Review by William Harrison | posted September 1, 2011 | E-mail the Author


"Sometimes, children are bad people, too," says rogue CIA agent Marissa Wiegler. The child she refers to is Hanna, a sixteen-year-old girl raised in the wilderness and trained by her father to be an assassin. Hanna has a score to settle with Marissa, who may be the only other adult aware of Hanna's deadly skills. Director Joe Wright's grim fairy tale Hanna is a Whirling Dervish of action, suspense and whimsy anchored by the extremely talented Saoirse Ronan. Hanna is, without a doubt, one of the year's finest films.

The film opens with a scene of Hanna (Ronan) stalking a deer that she eventually shoots with a bow and arrow. "I just missed your heart," Hanna declares before finishing the job with a revolver. This slightly surreal opening sets the tone for the rest of the film, which pulls few punches. Hanna lives in the wilds of Finland with her dad, Erik (Eric Bana), an ex-CIA operative on Marissa's (Cate Blanchett) hit list, who taught her to fight, speak German and Arabic, and recite the details of important events in world history. Erik has trained Hanna for a mission, and when she is ready, she must leave home and find Marissa Wiegler.

If you have seen the trailer for Hanna, you know that she does find Marissa, or at least her unsuspecting decoy, and promptly snaps her neck. Hanna then escapes from a high-security underground military base into the desert of Morocco. Hanna stumbles upon a traveling English couple, Sebastian (Jason Flemyng) and Rachel (Olivia Williams), and their two children, Sophie (Jessica Barden) and Miles (Aldo Maland). Hanna's social skills are a little rusty, and her deadpan response to Rachel's question about her mother is perfect dark humor. Sophie is a hilariously high-maintenance teenager who constantly babbles about boys, cosmetics and designer purses. She drags Hanna under her wing and informs her that putting an excited male suitor in a chokehold is never appropriate.

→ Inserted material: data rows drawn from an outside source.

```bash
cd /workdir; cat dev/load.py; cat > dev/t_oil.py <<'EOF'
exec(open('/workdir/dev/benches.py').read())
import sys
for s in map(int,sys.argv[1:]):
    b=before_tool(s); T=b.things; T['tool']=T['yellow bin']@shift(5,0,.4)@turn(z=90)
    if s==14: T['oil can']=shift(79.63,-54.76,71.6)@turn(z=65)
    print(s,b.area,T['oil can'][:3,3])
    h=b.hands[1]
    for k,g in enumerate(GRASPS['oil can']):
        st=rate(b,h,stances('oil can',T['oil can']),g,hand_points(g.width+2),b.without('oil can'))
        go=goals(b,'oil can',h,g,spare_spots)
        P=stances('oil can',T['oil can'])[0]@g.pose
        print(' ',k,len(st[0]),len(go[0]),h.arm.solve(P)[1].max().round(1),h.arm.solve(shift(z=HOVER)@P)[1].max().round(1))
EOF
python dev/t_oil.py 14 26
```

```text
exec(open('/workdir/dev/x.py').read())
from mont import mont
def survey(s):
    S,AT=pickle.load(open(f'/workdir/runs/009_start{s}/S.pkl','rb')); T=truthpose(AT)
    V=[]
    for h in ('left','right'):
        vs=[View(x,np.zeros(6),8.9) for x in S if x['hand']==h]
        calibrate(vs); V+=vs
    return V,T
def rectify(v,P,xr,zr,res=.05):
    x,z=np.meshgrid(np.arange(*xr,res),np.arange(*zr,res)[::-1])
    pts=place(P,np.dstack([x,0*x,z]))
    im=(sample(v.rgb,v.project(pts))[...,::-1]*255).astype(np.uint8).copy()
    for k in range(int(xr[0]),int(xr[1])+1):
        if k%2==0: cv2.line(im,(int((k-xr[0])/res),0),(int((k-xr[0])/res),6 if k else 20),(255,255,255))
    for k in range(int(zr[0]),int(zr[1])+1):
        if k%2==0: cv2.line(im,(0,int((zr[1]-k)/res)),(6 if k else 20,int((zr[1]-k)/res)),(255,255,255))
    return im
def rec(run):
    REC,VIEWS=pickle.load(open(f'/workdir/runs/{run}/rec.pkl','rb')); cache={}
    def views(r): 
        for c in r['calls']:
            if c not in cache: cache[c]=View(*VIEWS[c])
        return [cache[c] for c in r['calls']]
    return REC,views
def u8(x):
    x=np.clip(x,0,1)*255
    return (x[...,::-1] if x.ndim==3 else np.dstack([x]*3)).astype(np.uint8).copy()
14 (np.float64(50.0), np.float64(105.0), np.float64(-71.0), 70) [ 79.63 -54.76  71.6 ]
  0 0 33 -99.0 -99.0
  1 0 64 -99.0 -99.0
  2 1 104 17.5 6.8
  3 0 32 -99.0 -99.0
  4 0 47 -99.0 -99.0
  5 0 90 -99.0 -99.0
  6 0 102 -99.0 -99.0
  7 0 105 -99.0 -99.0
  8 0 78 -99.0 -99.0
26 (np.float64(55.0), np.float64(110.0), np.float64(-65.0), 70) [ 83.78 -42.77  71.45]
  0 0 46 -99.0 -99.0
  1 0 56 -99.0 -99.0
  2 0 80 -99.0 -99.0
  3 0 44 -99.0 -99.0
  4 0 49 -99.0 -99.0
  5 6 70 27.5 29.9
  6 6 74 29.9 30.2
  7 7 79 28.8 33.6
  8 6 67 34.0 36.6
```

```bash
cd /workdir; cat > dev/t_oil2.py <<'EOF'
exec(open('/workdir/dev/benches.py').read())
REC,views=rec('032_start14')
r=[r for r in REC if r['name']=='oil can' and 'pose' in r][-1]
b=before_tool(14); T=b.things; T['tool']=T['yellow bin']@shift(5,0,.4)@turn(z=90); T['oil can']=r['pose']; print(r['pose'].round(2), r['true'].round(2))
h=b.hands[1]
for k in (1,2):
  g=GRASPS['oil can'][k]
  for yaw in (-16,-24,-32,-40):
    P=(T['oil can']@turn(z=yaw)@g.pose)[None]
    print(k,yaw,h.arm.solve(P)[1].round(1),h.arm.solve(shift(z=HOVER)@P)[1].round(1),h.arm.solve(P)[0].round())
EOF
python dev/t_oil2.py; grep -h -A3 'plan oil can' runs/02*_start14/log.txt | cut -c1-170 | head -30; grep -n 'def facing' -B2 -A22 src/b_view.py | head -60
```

Wright, who also directed Ronan with great success in Atonement, creates with Hanna a warped fairy tale so subversive as to initially hide its identity. Erik is the hunter, and Marissa is the witch. There is even a Mr. Grimm and a Big, Bad Wolf of sorts, but Hanna defies characterization as the deadly heroine. She gets swept into a frantic chase across Europe, and Marissa sends sexually ambiguous, circus-ditty whistling Isaacs (Tom Hollander) to find her. Somehow Hanna keeps a breakneck pace but still finds time for several beautiful moments of discovery for Hanna, who, until meeting Sophie, has never had a friend.

Wright shoots Hanna with a dizzying array of trick shots that somehow never become distracting, and the Chemical Brothers deliver the film's driving electronic soundtrack. Each action scene gets its own rhythmic banger, and the British beat-makers carry several melodies, like Hanna's theme and Isaac's club tune, throughout the film. The soundtrack perfectly matches, or perhaps sets, the intensity of the film, which stretches its PG-13 rating to its breaking point. The action is furious, brutal and realistic, and Ronan and Bana no doubt trained heavily for these scenes.

The mystery surrounding Marissa, Erik and Hanna is too intriguing to spoil, but the film constantly moves toward a revelation that is both unexpected and plausible. The script, direction and locations of Hanna all contribute to its success, and Ronan's performance seals the deal. Ronan appears wise beyond her years, and she is at once naïve and world-weary in the title role. I cannot think of another young actress better suited to handle the roller coaster of drama and action in Hanna, and Ronan will no doubt do great things in the future. Bana and Hollander are similarly perfect in their roles, and neither allows his celebrity to consume his part. Blanchett really is great as the icy Marissa, and her character is not afraid to get her hands dirty. Wright proves once again his skill at crafting a tight, involving film with equal parts style and substance. Rarely are action films, or films in general, as satisfying as Hanna.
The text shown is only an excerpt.